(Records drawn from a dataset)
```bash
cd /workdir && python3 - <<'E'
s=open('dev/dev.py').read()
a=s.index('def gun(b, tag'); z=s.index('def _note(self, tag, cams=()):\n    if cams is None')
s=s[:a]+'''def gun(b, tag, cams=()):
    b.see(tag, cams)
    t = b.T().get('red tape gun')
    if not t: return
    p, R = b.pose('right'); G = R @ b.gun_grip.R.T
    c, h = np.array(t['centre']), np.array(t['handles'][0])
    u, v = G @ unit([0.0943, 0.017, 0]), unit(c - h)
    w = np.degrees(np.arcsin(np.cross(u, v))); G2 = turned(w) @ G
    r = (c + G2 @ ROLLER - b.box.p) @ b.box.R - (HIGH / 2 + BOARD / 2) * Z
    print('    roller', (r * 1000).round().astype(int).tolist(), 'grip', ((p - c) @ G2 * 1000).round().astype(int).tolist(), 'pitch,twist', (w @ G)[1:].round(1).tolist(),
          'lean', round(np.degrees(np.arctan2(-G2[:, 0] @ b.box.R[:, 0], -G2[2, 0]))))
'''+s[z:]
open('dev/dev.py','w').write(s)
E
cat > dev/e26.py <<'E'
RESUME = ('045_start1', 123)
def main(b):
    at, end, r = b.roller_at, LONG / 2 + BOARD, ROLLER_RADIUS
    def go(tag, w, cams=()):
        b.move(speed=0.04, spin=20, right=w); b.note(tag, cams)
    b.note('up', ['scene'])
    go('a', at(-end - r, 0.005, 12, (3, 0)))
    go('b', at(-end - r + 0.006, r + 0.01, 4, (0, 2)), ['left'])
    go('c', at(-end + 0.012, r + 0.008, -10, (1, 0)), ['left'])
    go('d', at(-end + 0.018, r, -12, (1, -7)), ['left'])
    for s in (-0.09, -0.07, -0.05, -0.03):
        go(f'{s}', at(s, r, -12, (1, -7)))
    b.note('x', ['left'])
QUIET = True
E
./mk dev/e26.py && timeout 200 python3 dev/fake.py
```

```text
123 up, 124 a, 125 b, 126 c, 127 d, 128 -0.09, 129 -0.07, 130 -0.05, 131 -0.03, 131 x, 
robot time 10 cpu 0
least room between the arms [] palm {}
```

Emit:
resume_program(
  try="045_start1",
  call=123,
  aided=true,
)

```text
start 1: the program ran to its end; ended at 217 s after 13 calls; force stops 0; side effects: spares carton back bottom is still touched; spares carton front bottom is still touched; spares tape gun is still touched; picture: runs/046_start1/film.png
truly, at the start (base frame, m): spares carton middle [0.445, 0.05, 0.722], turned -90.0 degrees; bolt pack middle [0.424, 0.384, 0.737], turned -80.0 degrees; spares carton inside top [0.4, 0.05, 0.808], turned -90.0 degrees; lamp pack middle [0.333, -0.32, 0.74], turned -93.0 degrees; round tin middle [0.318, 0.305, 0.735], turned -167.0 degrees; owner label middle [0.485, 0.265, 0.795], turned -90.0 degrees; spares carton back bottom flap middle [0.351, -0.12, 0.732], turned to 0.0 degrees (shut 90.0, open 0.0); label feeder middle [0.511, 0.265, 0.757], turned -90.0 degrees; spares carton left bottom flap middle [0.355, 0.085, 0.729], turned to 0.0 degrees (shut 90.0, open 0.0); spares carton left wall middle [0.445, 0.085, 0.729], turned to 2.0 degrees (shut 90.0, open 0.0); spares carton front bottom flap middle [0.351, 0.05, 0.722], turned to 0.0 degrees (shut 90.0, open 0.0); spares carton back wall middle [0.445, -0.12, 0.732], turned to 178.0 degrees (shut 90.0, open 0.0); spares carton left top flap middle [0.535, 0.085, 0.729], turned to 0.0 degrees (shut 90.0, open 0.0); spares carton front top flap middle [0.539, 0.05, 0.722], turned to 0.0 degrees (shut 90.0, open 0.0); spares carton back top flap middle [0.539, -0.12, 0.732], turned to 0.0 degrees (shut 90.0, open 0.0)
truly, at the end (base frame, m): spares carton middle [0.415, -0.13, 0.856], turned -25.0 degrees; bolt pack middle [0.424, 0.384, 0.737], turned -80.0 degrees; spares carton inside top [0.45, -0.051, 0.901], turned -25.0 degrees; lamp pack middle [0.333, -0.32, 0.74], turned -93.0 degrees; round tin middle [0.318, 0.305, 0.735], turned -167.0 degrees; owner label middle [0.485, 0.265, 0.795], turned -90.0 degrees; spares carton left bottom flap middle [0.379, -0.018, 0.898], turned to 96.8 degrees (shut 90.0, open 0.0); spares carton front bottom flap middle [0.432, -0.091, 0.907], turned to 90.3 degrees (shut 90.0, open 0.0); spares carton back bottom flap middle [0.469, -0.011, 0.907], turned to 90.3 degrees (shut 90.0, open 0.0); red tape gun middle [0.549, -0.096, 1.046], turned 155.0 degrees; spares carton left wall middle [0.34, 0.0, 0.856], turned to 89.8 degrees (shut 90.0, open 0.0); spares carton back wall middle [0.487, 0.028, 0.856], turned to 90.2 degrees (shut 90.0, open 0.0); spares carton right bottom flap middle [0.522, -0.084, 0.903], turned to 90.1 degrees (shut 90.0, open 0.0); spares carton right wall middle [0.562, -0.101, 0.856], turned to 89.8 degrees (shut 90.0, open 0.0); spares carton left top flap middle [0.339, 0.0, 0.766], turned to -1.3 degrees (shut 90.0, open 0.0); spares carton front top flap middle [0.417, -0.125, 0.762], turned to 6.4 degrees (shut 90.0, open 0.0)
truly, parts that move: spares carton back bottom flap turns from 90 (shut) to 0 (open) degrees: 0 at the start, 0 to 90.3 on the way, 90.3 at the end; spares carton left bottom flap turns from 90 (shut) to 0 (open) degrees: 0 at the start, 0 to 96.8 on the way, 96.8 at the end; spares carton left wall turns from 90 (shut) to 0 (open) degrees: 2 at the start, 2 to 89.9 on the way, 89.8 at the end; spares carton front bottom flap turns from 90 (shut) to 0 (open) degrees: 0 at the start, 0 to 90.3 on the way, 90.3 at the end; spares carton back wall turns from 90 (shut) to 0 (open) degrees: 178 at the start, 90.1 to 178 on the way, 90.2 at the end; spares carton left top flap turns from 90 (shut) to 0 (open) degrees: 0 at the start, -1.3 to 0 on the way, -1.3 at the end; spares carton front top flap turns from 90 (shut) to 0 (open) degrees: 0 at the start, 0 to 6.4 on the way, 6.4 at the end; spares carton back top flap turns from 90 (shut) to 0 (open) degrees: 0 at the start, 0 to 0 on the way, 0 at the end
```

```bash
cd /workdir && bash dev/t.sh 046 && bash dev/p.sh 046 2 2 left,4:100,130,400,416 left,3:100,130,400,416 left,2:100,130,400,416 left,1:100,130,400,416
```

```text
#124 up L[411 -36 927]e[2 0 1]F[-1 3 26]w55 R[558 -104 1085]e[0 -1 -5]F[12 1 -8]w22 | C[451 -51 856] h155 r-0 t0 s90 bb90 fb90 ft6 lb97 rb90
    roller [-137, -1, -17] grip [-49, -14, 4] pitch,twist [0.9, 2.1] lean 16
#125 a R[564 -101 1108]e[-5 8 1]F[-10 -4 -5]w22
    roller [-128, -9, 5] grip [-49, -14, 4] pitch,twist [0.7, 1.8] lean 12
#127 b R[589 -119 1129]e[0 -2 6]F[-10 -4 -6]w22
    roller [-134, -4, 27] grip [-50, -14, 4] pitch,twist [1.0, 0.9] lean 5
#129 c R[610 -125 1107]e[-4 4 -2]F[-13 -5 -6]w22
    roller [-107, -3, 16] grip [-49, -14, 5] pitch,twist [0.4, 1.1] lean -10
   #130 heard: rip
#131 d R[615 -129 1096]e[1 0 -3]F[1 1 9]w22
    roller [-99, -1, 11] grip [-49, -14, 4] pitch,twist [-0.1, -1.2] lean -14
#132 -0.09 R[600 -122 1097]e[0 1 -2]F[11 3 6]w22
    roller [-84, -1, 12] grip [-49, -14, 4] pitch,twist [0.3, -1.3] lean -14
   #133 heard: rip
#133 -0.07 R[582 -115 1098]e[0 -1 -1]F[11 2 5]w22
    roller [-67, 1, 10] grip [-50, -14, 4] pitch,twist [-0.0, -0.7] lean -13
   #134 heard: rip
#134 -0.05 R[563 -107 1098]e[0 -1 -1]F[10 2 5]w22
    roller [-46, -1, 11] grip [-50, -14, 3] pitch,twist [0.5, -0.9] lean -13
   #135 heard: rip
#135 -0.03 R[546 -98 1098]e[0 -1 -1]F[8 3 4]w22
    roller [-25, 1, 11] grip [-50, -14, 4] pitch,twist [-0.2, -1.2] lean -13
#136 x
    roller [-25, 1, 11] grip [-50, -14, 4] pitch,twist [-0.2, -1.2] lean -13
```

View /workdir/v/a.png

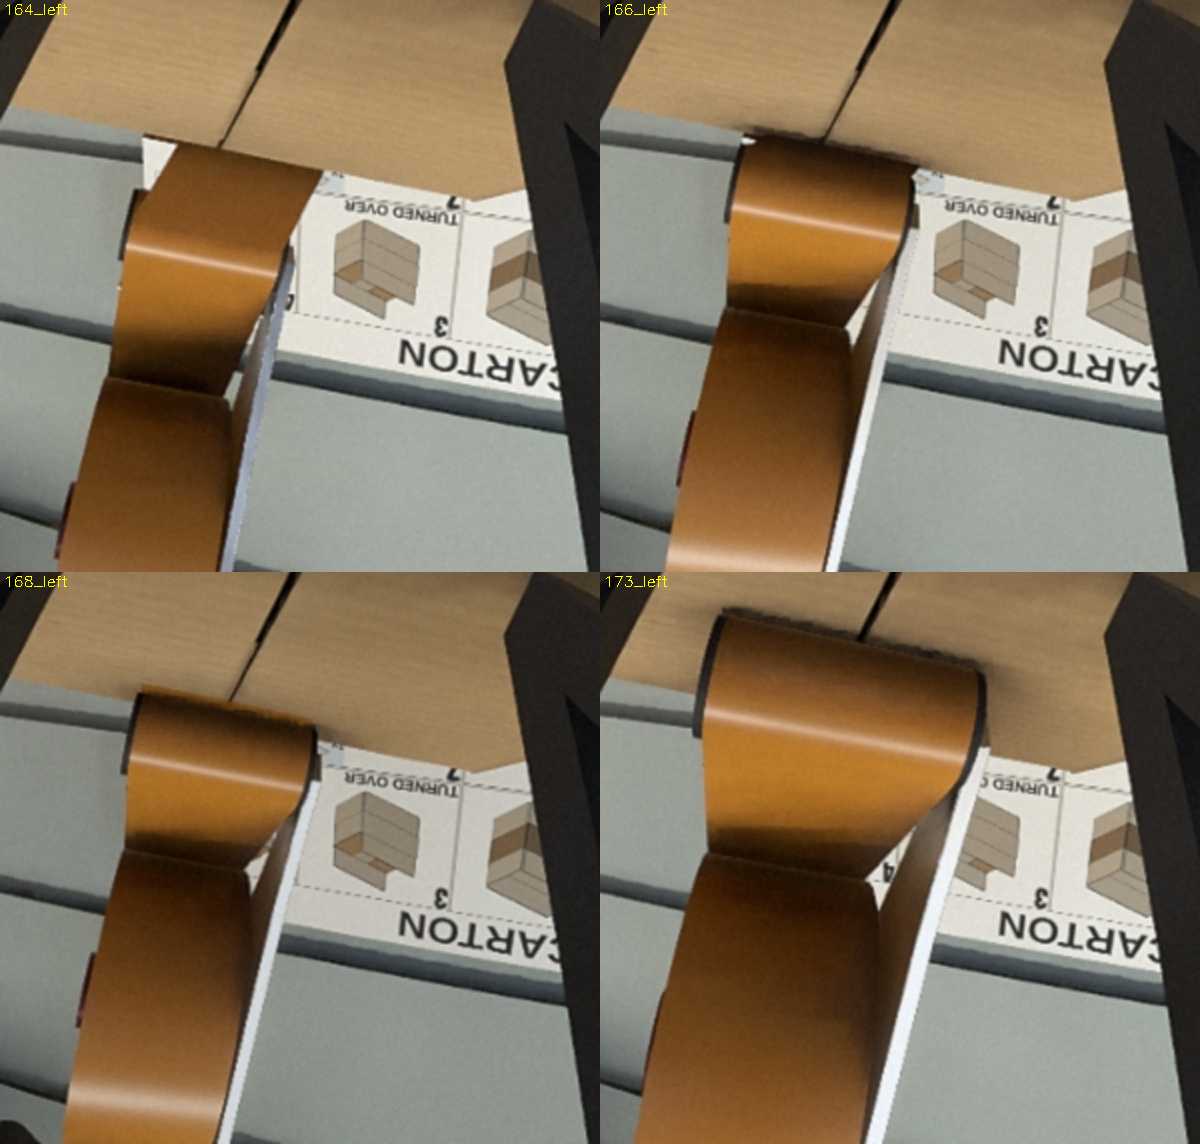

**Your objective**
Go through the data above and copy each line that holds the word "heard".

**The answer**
   #130 heard: rip
   #133 heard: rip
   #134 heard: rip
   #135 heard: rip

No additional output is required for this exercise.